Uma torrente infindável de mágoas e sentimentos contraditórios leva contingentes de seres humanos exaustos a formar um séquito de sofredores à procura de socorro psiquiátrico ou psicológico, multiplicando o volume das análises e divãs em consultórios e clínicas. Quantitativo crescente de casos aporta aos templos religiosos, num desesperado apelo para a fé como última saída para uma coletânea de ressentimentos, num intricado labirinto de angústias e depressões.

Em grande parte, é a dificuldade nossa de cada dia de desculpar, de desculpar-se, de começar de novo. Dificuldade que emerge dos relacionamentos diários, tornando a vida uma administração de conflitos – na família, na escola, no trabalho, no trânsito, no lazer. Até na Casa Espírita.

A Ciência vem fazendo importantes constatações na área do comportamento humano, levando pesquisadores a formular conceitos de extrema relevância, capazes de alterar substanciosamente a qualidade de vida de indivíduos, famílias e grupos sociais. Revolucionando diagnósticos e substituindo terapias convencionais, conduzindo pacientes a trocar prolongados tratamentos alopáticos por terapias inovadoras, os níveis do conhecimento indicam a mudança de hábitos como pré-requisito terapêutico à erradicação de males de etiologia complexa. Sem externar crenças, a maioria dos pesquisadores evita revelar convicções religiosas de modo a dar às conclusões caráter de cunho estritamente científico, mas acabam por fornecer subsídios valiosos ao argumento da religiosidade corrente.

Estudiosos de Stanford relataram valiosas observações, levando o cientista Fred Luskin a tratar do assunto com admirável propriedade quando torna pública parte desse importante acervo:[1]

“Estudos científicos mostram com clareza que o aprendizado do perdão é bom para a saúde e bem-estar – bom para a saúde mental e, de acordo com dados recentes, bom para a saúde física.

“(…) Definitivamente, o passado é passado.

“(…) A doença cardíaca é a causa mortis principal tanto para homens quanto para mulheres.

“(…) A raiva provoca a liberação de substâncias químicas associadas ao estresse, que alteram o funcionamento do coração e causam o estreitamento das artérias coronárias e periféricas.

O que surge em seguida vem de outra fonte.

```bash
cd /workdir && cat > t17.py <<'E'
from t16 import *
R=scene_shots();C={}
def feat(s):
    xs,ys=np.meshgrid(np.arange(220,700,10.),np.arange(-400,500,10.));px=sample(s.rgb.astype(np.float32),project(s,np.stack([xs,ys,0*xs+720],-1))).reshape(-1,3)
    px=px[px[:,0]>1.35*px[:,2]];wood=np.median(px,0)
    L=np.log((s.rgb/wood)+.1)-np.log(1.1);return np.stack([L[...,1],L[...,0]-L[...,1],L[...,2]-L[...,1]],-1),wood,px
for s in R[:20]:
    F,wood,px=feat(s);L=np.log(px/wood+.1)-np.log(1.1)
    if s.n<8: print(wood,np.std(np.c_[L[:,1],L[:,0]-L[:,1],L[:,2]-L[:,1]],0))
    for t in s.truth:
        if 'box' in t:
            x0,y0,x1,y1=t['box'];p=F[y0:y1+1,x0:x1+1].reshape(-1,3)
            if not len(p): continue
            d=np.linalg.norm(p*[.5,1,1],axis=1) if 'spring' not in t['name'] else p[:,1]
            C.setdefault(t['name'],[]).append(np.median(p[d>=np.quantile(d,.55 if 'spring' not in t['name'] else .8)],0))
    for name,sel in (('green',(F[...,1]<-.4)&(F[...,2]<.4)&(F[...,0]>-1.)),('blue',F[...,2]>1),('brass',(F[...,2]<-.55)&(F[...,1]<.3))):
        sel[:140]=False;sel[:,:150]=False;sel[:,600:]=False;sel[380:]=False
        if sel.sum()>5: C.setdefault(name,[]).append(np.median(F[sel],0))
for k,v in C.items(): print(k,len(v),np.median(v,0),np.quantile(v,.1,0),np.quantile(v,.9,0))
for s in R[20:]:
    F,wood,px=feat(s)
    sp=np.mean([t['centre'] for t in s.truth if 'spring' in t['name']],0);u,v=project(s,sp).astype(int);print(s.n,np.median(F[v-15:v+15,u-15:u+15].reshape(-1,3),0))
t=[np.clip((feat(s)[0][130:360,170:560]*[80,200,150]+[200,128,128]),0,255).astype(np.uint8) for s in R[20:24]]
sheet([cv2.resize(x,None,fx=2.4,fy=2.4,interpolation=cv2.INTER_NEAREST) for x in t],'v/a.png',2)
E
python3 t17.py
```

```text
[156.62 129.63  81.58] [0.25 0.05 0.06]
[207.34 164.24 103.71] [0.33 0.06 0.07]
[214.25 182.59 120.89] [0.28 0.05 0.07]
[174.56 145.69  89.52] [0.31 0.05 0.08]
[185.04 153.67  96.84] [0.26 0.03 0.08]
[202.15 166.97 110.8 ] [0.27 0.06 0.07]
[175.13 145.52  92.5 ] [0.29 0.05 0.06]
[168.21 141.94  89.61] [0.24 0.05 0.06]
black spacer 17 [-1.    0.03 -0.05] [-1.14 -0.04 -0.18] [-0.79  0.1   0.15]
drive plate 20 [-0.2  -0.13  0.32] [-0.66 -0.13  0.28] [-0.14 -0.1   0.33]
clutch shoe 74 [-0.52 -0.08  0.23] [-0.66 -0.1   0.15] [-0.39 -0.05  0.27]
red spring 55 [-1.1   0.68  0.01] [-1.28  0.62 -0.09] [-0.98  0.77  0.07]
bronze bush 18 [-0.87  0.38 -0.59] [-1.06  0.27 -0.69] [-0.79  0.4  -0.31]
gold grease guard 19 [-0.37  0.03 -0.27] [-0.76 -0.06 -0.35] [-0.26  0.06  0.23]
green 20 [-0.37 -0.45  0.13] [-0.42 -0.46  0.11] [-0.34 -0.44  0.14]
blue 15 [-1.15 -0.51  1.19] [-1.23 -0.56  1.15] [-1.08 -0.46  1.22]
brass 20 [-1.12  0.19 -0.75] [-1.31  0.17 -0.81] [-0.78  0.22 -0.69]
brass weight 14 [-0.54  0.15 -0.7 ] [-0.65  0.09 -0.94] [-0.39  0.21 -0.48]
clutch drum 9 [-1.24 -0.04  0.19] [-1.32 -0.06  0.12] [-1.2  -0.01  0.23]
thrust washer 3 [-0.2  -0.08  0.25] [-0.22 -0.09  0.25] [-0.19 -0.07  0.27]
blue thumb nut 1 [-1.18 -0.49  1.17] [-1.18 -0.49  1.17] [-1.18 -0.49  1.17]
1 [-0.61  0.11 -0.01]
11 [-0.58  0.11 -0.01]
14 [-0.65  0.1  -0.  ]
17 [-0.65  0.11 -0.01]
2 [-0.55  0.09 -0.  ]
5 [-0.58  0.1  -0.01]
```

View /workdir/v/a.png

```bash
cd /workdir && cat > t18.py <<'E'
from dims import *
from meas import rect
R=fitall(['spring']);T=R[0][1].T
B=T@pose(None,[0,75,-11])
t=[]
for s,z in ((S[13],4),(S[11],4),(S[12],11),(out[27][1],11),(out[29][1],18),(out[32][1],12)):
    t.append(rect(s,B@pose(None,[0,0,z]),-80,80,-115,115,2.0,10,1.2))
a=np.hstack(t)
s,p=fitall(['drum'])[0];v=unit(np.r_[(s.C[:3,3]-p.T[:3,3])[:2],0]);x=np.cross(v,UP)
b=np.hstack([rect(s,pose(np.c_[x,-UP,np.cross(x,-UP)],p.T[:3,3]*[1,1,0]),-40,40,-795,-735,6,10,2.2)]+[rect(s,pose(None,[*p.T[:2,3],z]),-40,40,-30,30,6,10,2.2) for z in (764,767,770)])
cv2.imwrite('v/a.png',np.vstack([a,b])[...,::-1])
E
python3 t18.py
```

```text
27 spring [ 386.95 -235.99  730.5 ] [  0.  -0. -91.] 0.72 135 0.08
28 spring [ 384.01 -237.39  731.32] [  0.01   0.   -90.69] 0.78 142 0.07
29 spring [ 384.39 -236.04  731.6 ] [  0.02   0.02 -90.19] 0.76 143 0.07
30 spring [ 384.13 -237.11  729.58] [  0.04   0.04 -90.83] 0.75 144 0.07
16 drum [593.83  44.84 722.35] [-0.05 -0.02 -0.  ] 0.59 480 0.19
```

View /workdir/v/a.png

“(…) O perdão é uma experiência complexa, que modifica o nível da autoconfiança, de ações, pensamentos, emoções e sentimentos espirituais de pessoa vítima de afronta. Acredito que aprender a perdoar os sofrimentos e ressentimentos da vida seja um passo importante para nos sentirmos mais esperançosos e conectados espiritualmente, e menos deprimidos.”

Pasma o relato circunstanciado do Dr. Fred Luskin sobre algo que não é estranho ao meio espírita:[2]

“Imagine que o que você vê em sua mente está sendo visto numa tela de tevê.

(…) Pelo seu controle remoto você determina o que se apresenta na sua televisão. Imagine agora que cada um tenha um controle remoto para mudar o canal que está vendo na mente.

(…) Desse ponto de vista, a mágoa pode ser vista como um controle remoto travado no canal da mágoa.”

O raciocínio do cientista faz-nos rememorar a rica literatura advinda através de Chico Xavier, da valiosa colaboração de André Luiz:[3]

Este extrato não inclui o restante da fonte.